U.S. Highway 19 Business (US 19 Bus.) in Albany, Georgia, is concurrent with US 82 Bus. and SR 520 Bus. for its entire length. It begins at exit 2B on the Liberty Expressway and joins westbound US 82 Bus and SR 520 Bus. From there, US 19 Bus./US 82 Bus./SR 520 Bus. turn north at SR 234, which briefly joins the concurrency. The three business routes continue to the north until they end at exit 6 which is the western end of the US 19/US 82 concurrency.
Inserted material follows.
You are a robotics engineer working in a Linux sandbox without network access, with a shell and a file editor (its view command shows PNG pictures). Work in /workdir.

The entire length of US 19 Bus. is part of the National Highway System, a system of routes determined to be the most important for the nation's economy, mobility, and defense.

==Leesburg bypass route==

U.S. Highway 19 Bypass (US 19 Byp.) is a 1.8 mi western bypass of the city of Leesburg in Lee County, Georgia, which was completed in 2009. It is concurrent with State Route 3 Bypass (SR 3 Byp.) and briefly with SR 32. The entire length of US 19 Byp. is part of the National Highway System, a system of routes determined to be the most important for the nation's economy, mobility, and defense.

==Griffin business loop==

U.S. Highway 19 Business (US 19 Bus.) in Griffin, Georgia, is concurrent with US 41 Bus. It begins at the intersection of US 19/US 41/SR 3/SR 7 and SR 155 and follows SR 155 north around Griffin–Spalding County Airport. Then it turns west at SR 16 until it curves onto SR 92 until finally ending at a wye interchange with US 19/US 41/SR 3. All of US 19 Bus. from the southern end of the SR 16 concurrency to the northern terminus is part of the National Highway System, a system of routes determined to be the most important for the nation's economy, mobility, and defense.

==Atlanta business loop==

U.S. Highway 19 Business (US 19 Bus.) was a business route of US 19 that existed in Clayton and Fulton counties, Georgia. It partially traveled in Atlanta. At least as early as 1919, SR 3 traveled on essentially the same path as it currently does in the northern part of Clayton County and the southeastern part of Fulton County. By the end of 1926, US 41 had been designated on the entire length of SR 3 in these counties. The segment of the highway from just north-northwest of the Henry–Clayton county line to Marietta had a "completed hard surface". By the end of 1929, US 19 was designated on SR 3 in the two counties to the main part of Atlanta.

In 1953, US 19/US 41/SR 3 was shifted eastward onto the "Expressway" (the precursor of Interstate 75, or I-75) in the southern part of Atlanta, traveled west on Lakewood Avenue, and then resumed the northern path. The former path became US 19 Bus./US 41 Bus. By the end of 1965, US 19/US 41/SR 3 was shifted onto the former path of US 19 Bus./US 41 Bus. in the Atlanta area.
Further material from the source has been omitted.